I've peddled my fair share of misinformation from other sources I considered data-driven. It happens. The problem with video media is annotations are ...hard :ROFLMAO: whereas articles can be edited and changes called out. I mean, honest mistakes are just that. I can do a better job of tactfully approaching them, too.
Yeah I tried 8.0 as EveryMac says it won't run 7.6 either https://everymac.com/systems/apple/powermac/specs/powermac_4400_200.html - however it doesn't even bomb out, it isn't reading discs... yet.

This one also seems to have the issue that "early 160 Mhz" machines have where the HDD isn't recognised if the CD drive isn't attached.
 

Performa450

Well-known member
OK - found a spare internal optical drive - it's a 24x CD-RW from a G4 Digital Audio - this is working fine. I'm now installing 7.6 onto a period-inappropriate Intel 520 60 GB with an IDE adapter
 

jessenator

Well-known member
I'm super fond of the CF adapter, myself :) theres just enough room for it under the drive chassis. Alternatively, you could do one that fits in an empty PCI panel and then just attaches with the ribbon cable.
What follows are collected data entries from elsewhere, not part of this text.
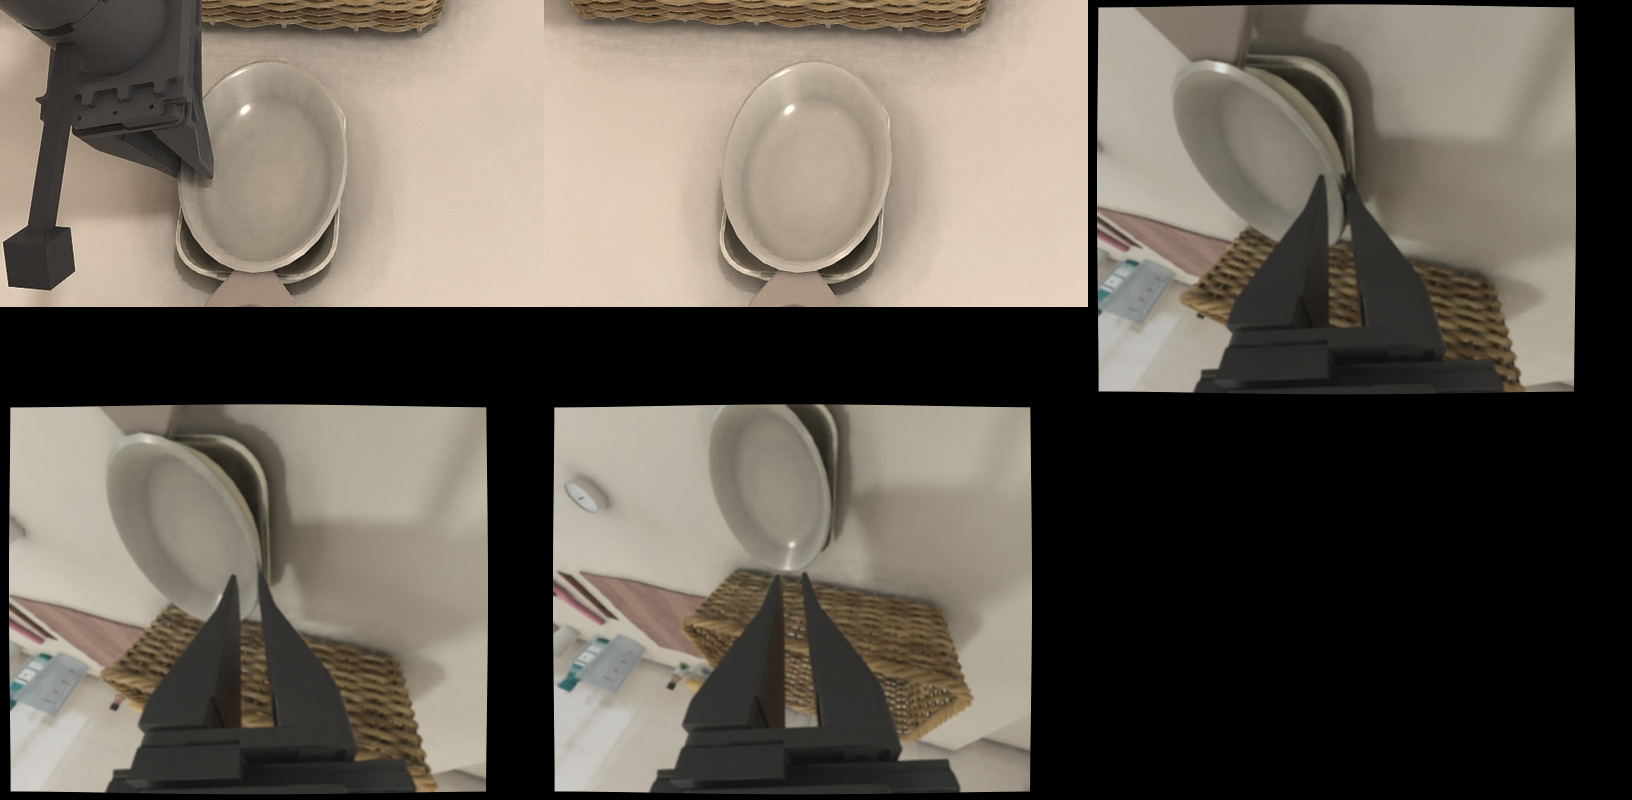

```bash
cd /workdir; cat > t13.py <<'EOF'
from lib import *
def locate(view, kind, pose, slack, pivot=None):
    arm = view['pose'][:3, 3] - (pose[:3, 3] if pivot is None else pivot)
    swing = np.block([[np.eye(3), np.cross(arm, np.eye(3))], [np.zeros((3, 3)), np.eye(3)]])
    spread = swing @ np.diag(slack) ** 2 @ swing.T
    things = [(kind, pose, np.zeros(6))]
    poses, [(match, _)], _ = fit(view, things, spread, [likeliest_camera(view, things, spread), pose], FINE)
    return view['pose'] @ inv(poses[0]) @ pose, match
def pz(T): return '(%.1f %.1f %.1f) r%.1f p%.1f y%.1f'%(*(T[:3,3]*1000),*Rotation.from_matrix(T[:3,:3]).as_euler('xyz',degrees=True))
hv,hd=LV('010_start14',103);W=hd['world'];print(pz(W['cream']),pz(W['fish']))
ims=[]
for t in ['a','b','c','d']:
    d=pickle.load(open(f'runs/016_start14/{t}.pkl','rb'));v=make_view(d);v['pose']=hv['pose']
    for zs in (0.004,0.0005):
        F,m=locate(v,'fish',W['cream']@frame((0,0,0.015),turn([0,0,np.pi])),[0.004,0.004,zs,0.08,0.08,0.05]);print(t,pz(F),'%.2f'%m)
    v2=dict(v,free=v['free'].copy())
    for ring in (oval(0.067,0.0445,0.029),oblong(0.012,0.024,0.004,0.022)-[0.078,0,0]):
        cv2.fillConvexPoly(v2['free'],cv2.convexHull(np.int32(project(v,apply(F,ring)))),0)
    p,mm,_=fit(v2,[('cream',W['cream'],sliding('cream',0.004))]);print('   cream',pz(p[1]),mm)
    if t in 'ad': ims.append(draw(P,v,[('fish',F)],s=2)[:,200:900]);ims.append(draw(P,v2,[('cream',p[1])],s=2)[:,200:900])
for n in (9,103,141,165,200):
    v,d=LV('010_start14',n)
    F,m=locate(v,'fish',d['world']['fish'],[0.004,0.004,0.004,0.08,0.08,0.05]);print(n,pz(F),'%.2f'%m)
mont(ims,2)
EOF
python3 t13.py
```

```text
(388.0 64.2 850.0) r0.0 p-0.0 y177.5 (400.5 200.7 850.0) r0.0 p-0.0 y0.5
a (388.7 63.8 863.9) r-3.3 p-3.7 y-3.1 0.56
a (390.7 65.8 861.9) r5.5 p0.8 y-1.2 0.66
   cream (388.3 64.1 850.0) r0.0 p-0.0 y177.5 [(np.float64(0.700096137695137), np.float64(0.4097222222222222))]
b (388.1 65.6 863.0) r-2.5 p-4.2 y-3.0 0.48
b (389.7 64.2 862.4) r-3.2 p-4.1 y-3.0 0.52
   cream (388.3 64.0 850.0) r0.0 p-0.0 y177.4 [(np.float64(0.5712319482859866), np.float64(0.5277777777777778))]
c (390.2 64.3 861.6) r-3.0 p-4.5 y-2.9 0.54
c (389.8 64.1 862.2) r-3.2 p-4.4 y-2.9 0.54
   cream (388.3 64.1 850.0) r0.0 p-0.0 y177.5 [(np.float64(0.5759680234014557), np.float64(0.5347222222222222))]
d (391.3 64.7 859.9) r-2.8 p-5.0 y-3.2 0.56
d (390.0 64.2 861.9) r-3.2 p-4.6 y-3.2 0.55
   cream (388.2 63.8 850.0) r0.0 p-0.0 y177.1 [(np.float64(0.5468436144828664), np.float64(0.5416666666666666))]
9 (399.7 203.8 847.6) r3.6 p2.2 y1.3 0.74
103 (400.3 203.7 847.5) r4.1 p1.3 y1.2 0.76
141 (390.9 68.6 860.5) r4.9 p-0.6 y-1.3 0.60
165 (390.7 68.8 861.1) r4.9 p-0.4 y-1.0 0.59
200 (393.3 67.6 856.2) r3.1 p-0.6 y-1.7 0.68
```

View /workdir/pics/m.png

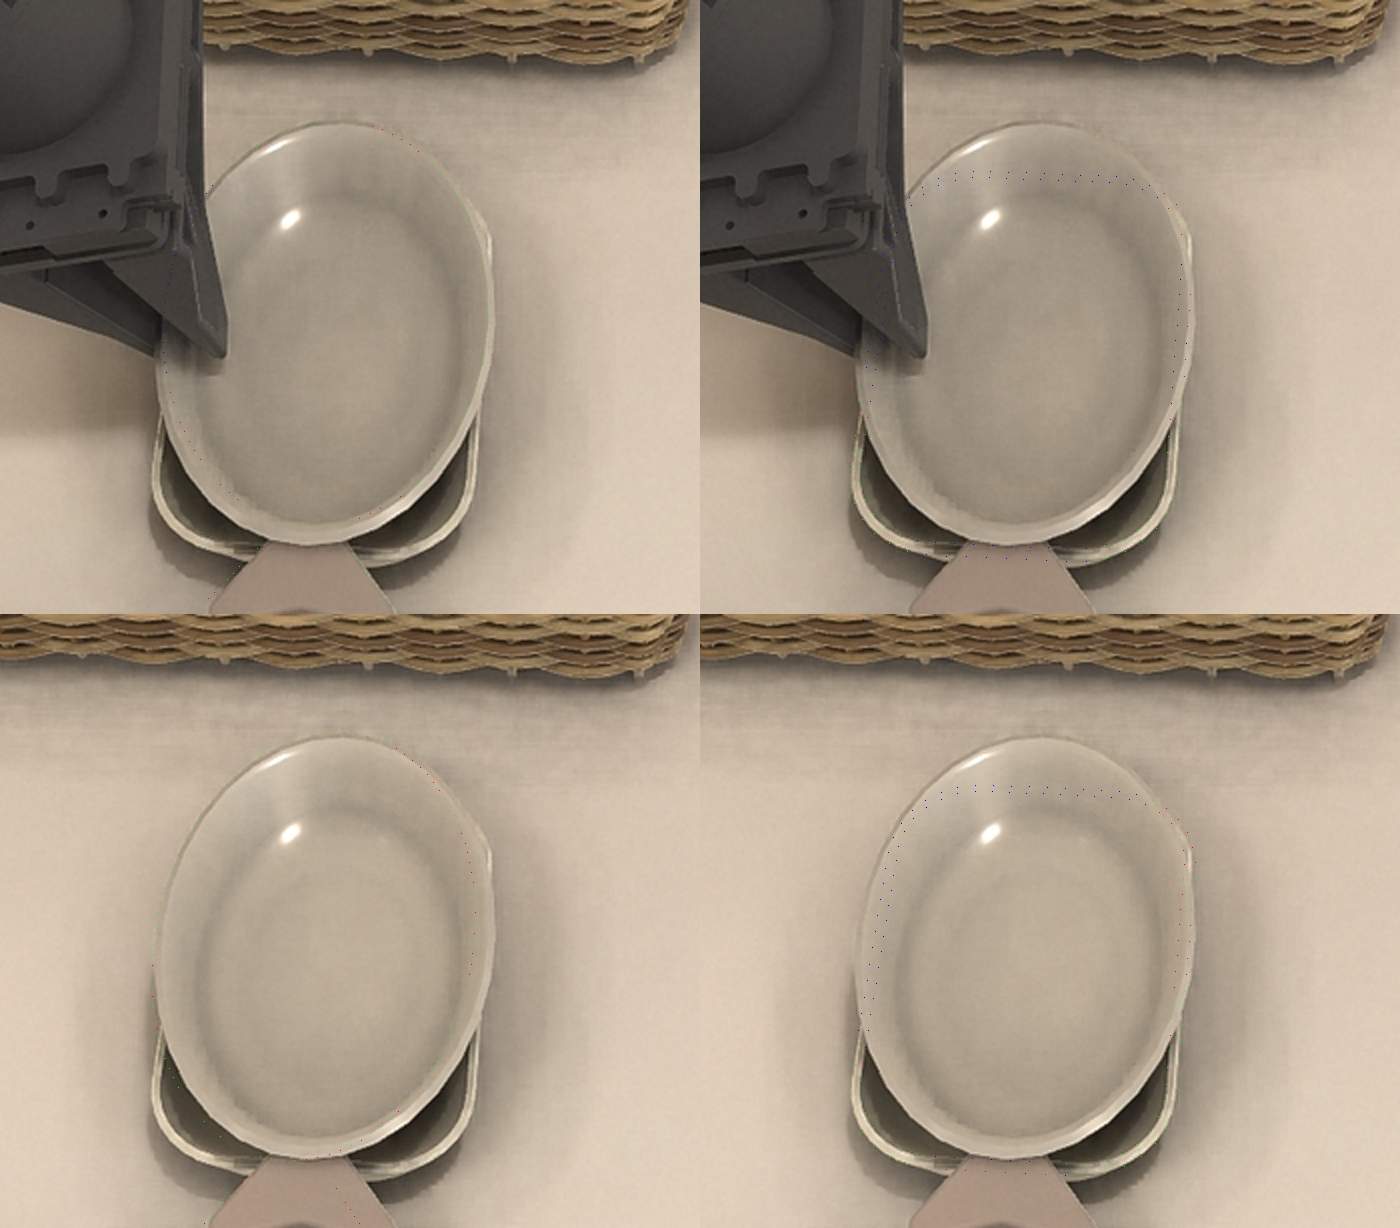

Go for a Cisco router CF card, as they have low writes on them and are generally very robust. I've had luck with other brands as well, as long as the adapter is DMA capable.

Nice work!
 

Performa450

Well-known member
Actually was just applying 7.6.1 to it and found this in the release notes (7.6 does appear to work so far though):

"The following Macintosh models were not qualified for the release of Mac OS 7.6. It is necessary to use the Mac OS 7.6.1 CD to update these CPUs to 7.6.1. The models are as follows:
Power Macintosh models:
  • 4400
  • 5500
  • 6500
  • 7300
  • 8600
  • 9600"
Machine reports as a 200 Mhz with 32 MB RAM.